- Education: University of Leeds
- Occupations: Author; Tour guide; Content creator;
- Known for: Bowl of Chalk walking tours
- Website: bowlofchalk.net

= Jonnie Fielding =

British walking tour guide

Jonnie Fielding is a British author, walking tour guide, and content creator. He is the founder of Bowl of Chalk, a London-based tour company established in 2011 that focuses on the city's social history and lesser-known landmarks. He is the author of Why Downing Street is Painted Black (2025).

==Early life==
Fielding attended Princethorpe College from 1989 to 1996.

== Career ==

=== Bowl of Chalk ===
Fielding established Bowl of Chalk in 2011 after leaving a career in copywriting.

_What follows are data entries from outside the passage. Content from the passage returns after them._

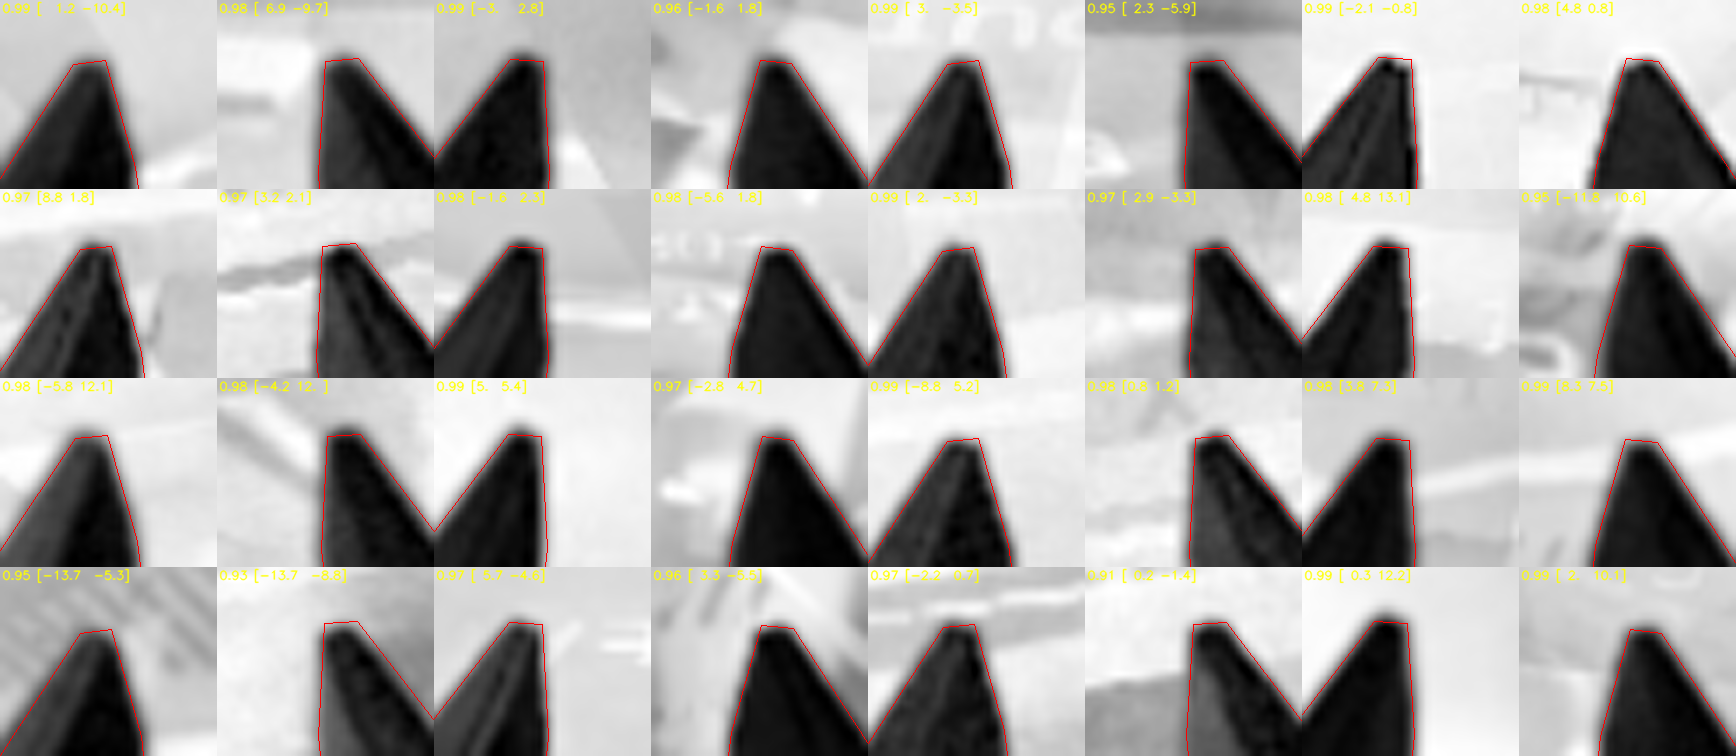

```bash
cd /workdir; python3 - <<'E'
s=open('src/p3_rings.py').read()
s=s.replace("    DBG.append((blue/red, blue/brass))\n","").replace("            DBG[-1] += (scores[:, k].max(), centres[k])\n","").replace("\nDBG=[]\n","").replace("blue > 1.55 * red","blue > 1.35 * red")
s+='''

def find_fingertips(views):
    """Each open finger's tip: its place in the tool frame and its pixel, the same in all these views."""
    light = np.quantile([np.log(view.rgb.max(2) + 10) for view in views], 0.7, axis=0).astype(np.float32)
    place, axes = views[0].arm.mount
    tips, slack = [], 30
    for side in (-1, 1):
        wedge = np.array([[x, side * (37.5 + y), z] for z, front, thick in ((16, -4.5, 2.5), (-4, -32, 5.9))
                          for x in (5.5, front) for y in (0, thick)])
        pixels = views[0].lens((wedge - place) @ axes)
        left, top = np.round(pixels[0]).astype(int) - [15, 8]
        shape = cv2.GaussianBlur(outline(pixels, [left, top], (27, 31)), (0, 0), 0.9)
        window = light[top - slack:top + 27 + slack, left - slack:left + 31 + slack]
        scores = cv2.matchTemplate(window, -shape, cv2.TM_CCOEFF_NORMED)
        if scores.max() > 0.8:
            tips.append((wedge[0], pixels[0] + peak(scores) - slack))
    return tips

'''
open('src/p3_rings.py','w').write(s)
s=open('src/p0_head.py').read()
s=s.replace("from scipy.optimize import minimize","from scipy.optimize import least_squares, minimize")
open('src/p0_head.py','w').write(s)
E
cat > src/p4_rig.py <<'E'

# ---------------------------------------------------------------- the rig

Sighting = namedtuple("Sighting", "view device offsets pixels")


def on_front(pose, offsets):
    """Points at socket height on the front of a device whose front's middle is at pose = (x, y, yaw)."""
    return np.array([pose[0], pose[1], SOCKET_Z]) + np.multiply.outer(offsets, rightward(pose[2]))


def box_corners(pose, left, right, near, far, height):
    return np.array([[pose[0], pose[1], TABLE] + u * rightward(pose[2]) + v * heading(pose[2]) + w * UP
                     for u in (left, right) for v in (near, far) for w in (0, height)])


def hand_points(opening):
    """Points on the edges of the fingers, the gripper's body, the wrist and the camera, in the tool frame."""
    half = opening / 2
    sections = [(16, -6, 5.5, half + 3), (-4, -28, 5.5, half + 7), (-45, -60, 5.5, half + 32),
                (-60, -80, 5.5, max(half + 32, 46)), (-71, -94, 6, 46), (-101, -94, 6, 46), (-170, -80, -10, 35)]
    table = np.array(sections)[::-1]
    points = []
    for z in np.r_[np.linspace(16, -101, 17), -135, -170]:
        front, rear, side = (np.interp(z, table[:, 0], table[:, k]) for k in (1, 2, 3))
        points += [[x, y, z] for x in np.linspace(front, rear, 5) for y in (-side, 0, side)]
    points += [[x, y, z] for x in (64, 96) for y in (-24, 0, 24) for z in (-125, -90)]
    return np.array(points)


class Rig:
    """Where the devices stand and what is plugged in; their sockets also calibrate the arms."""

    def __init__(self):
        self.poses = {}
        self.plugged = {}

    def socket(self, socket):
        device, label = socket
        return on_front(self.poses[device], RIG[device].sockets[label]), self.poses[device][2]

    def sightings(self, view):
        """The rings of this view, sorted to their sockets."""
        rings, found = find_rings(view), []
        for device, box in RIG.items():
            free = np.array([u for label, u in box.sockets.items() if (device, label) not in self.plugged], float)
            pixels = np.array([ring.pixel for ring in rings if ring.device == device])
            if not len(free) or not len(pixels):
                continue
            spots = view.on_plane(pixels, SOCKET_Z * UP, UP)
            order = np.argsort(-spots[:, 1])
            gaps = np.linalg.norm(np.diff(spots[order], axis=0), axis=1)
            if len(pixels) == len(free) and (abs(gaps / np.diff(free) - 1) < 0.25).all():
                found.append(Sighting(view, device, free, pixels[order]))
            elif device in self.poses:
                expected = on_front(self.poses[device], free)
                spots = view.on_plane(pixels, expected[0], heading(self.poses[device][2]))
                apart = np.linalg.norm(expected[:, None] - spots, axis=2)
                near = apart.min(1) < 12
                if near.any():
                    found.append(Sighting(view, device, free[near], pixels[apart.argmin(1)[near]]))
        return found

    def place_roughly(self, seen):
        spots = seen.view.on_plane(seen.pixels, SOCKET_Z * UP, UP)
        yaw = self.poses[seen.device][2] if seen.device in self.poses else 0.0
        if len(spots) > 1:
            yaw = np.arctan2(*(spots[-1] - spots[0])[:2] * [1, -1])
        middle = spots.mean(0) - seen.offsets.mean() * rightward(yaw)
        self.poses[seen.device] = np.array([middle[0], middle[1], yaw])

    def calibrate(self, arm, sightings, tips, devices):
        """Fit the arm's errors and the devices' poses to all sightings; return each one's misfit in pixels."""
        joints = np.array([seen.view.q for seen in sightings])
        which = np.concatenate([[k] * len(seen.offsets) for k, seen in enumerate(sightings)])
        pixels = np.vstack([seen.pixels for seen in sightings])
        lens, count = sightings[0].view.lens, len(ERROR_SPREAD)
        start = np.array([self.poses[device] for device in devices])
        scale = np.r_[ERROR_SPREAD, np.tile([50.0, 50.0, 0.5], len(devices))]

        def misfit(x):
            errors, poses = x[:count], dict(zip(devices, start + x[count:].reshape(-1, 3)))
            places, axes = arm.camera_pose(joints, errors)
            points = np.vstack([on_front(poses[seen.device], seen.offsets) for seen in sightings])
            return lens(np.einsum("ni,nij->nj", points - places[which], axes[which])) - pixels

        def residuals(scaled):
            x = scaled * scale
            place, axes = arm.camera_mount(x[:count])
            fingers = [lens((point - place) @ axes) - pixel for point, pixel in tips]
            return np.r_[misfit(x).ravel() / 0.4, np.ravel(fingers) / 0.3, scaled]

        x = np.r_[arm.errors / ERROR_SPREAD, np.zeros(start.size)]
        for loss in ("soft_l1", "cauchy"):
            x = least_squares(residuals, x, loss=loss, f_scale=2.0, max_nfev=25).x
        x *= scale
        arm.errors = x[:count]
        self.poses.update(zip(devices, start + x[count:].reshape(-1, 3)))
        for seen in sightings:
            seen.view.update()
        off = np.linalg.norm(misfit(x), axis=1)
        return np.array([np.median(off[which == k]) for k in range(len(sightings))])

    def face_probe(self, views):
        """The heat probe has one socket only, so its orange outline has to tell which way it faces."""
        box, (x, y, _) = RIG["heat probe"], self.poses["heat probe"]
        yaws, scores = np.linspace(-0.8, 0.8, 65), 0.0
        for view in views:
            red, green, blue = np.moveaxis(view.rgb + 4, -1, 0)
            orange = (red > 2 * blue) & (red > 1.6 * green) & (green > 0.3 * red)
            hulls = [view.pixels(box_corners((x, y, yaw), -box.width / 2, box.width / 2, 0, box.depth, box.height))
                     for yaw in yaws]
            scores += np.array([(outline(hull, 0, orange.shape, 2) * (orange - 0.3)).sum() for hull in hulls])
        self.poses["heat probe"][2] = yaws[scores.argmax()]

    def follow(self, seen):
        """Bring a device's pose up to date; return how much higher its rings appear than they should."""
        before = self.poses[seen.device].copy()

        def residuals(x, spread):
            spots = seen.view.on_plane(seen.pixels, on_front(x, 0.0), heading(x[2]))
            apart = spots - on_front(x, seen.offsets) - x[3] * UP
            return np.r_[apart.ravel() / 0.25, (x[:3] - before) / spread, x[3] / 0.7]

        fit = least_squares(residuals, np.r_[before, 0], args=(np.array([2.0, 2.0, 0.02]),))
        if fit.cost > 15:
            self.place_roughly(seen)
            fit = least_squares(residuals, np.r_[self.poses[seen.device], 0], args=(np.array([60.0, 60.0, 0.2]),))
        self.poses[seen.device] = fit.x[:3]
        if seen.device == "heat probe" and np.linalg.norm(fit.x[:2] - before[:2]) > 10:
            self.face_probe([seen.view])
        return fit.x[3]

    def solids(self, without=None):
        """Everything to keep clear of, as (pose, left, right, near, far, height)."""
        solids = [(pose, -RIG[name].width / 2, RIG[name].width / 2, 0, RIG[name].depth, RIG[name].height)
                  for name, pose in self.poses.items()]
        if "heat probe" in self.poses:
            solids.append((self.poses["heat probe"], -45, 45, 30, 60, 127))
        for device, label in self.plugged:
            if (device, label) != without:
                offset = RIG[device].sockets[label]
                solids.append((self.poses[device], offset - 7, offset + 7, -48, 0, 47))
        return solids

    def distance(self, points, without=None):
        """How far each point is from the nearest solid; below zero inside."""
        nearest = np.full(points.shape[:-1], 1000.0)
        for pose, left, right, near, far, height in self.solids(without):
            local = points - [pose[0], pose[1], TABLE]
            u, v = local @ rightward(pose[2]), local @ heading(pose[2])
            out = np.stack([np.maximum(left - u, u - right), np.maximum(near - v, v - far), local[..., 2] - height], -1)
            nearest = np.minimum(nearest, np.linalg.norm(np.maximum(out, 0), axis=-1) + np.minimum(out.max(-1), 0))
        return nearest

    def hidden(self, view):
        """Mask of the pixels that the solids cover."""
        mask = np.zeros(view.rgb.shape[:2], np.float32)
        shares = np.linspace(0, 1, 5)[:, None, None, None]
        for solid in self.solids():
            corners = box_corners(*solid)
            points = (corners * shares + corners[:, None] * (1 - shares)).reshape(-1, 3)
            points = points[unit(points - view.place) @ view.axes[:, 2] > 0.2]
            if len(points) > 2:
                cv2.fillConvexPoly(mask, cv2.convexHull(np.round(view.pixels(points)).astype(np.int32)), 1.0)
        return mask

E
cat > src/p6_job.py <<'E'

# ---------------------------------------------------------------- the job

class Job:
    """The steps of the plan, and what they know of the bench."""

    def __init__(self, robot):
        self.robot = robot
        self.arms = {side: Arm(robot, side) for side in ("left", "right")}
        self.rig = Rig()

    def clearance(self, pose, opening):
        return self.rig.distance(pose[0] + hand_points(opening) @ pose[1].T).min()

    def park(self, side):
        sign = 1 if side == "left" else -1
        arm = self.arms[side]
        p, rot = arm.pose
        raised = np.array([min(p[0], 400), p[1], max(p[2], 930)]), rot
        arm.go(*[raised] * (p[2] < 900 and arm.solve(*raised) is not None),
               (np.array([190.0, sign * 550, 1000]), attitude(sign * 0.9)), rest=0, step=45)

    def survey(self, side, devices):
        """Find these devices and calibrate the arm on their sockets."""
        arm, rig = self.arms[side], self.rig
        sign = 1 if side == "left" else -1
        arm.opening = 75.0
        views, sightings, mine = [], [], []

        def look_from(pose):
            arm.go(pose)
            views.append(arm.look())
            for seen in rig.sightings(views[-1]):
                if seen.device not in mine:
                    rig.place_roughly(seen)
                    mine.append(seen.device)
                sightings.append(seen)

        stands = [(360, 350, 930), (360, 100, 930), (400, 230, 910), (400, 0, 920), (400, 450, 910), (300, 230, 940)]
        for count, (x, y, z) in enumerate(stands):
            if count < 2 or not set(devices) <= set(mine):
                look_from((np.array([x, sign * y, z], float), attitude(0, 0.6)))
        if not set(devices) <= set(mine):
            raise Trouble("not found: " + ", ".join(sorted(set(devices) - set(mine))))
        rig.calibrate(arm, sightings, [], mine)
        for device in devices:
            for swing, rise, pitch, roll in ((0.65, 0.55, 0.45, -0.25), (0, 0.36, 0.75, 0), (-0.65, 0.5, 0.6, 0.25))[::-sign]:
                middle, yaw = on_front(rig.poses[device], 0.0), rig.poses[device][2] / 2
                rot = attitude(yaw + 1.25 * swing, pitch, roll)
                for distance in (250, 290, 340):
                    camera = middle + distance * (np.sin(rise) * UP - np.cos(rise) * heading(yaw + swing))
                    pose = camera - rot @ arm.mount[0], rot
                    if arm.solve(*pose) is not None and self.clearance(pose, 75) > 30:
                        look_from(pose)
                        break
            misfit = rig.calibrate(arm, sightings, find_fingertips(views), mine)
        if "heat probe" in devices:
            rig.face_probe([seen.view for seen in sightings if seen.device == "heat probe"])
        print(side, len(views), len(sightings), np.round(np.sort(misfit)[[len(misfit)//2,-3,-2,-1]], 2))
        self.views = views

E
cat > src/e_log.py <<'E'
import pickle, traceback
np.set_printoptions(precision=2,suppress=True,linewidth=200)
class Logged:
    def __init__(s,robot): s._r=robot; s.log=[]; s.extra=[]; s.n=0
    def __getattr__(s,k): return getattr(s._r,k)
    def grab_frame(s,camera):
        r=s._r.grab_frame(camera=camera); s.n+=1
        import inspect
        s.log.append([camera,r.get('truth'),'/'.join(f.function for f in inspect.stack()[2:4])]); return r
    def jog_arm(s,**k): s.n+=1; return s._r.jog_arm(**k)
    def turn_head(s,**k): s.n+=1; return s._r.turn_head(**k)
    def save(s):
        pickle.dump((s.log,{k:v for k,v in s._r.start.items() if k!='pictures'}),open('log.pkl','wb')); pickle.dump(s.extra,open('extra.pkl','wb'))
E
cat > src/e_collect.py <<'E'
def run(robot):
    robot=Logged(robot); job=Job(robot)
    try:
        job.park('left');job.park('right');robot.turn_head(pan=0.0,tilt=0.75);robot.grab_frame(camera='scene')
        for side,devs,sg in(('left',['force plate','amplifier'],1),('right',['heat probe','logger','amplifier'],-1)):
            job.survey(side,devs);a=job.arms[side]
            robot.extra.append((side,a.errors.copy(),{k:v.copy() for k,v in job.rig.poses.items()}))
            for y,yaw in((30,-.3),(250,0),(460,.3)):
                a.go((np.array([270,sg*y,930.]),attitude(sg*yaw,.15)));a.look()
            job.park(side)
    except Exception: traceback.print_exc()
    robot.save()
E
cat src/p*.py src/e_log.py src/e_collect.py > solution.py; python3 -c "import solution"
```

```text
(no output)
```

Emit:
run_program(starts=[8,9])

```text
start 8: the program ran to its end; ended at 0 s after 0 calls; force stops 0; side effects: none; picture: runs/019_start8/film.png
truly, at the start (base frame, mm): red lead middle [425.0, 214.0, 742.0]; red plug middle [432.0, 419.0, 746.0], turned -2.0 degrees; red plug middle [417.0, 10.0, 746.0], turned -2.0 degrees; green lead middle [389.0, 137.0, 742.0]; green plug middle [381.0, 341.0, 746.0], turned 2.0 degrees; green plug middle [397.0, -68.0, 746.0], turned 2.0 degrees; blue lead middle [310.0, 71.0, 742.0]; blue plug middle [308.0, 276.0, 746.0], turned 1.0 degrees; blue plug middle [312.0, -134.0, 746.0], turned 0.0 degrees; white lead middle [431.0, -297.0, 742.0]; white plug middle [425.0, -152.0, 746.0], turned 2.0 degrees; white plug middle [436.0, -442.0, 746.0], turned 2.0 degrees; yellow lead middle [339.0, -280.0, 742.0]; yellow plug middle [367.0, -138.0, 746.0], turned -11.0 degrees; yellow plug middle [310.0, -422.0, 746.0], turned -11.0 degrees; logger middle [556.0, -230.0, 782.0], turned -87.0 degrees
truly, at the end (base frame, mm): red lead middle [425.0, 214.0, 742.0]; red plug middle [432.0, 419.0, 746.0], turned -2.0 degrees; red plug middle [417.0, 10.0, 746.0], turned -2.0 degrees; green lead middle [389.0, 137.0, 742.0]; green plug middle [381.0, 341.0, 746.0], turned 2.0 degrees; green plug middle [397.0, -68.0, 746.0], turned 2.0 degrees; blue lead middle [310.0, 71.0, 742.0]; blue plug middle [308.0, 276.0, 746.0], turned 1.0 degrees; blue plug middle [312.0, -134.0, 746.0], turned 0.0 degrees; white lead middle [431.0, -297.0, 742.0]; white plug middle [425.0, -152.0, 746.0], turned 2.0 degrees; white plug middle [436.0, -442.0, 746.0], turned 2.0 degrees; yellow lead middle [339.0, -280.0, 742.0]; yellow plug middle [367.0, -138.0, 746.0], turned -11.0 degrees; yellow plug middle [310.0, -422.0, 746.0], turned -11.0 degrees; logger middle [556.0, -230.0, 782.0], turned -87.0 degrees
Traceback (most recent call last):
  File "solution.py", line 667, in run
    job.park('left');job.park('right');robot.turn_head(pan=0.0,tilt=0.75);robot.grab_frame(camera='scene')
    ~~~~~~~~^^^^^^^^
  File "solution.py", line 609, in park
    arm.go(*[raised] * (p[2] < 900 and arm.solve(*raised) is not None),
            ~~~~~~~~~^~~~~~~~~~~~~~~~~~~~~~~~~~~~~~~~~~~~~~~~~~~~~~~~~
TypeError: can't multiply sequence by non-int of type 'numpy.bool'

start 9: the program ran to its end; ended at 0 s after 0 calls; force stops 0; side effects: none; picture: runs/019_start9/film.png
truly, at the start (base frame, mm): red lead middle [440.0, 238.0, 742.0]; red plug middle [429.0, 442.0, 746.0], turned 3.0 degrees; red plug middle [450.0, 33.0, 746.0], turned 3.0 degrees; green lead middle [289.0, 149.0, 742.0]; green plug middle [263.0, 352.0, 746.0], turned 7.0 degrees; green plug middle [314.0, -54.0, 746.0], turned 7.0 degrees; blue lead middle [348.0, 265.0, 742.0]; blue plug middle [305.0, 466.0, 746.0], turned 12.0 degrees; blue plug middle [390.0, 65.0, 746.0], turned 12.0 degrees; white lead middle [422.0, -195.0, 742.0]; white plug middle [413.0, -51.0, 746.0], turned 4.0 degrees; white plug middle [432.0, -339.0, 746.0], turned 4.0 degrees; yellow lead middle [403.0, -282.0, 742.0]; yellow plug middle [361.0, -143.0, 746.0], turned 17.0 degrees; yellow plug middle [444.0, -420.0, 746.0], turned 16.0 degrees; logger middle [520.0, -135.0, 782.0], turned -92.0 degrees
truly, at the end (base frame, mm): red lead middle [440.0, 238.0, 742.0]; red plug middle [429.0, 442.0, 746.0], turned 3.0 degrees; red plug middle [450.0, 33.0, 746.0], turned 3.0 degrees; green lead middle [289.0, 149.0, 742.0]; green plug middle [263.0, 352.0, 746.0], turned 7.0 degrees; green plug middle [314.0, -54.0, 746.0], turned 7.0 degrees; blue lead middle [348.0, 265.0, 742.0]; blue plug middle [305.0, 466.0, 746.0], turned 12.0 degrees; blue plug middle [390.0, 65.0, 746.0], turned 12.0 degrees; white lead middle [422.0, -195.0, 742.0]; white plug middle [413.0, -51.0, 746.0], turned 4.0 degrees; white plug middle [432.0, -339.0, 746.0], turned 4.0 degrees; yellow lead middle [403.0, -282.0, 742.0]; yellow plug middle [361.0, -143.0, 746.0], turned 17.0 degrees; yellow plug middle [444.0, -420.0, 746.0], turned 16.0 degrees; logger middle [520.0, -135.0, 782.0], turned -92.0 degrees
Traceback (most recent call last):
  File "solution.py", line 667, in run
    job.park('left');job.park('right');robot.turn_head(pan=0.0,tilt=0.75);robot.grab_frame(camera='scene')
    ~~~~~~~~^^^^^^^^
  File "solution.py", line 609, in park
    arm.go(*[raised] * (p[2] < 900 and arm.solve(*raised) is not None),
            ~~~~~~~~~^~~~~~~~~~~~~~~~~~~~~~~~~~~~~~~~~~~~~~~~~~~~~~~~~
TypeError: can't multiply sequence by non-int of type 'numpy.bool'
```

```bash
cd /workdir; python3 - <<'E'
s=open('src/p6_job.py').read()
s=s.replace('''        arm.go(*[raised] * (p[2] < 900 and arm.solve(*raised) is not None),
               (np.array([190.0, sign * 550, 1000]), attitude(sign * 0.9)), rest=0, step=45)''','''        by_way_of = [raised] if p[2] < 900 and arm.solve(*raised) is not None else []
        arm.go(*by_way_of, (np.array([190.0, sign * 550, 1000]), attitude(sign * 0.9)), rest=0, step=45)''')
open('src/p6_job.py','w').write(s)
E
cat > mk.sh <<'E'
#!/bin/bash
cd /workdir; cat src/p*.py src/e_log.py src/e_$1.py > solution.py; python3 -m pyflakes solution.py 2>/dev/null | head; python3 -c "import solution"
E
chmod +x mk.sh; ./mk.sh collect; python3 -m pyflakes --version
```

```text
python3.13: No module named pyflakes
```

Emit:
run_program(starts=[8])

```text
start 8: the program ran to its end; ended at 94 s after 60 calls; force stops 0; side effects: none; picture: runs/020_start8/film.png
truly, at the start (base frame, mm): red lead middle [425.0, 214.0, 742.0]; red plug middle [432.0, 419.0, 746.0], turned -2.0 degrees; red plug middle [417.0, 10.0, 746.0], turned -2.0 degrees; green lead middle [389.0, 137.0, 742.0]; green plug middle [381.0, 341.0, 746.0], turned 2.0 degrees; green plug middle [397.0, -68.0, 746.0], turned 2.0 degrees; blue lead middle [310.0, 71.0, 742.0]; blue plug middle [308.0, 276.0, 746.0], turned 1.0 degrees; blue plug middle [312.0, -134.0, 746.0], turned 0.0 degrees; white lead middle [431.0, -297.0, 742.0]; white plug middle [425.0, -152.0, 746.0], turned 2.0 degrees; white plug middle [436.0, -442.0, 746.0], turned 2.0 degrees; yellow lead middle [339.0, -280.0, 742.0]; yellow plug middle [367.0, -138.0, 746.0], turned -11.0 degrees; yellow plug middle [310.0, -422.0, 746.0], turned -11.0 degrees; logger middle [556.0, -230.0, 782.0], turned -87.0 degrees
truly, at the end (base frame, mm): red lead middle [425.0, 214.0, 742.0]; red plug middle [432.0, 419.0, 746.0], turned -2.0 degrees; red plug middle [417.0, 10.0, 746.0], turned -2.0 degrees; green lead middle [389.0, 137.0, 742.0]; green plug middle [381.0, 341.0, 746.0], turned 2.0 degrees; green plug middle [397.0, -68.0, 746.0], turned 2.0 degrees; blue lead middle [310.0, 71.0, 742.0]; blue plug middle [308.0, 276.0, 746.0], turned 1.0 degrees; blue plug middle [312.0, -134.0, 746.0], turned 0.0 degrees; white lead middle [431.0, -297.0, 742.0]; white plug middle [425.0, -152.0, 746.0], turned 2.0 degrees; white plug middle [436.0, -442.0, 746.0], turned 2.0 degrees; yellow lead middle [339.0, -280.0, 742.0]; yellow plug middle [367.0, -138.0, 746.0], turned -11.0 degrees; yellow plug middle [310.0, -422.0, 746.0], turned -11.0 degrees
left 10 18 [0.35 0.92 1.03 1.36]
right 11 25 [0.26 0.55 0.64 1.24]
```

The name is Cockney rhyming slang for "walk". Avoiding traditional tourist circuits, his tours emphasize social history and urban oddities in areas such as the East End, Covent Garden, and the South Bank.

=== Media and digital content ===
He started posting videos on social media in 2020 when he could do any tours. In 2023, Fielding undertook a year-long project to post a "Fun London Fact" video daily across social media. The series significantly expanded his following and led to the launch of his book.

=== Philanthropy ===
Over the weekend of 27–28 July 2024, Fielding led a 24-hour continuous walking tour to benefit London's Air Ambulance charity. Accompanied by 164 participants over a 24-mile route, the event raised £8,489 for the emergency service.

== Bibliography ==
- Why Downing Street is Painted Black (ISBN 978-0008730185). HarperCollins, 2025.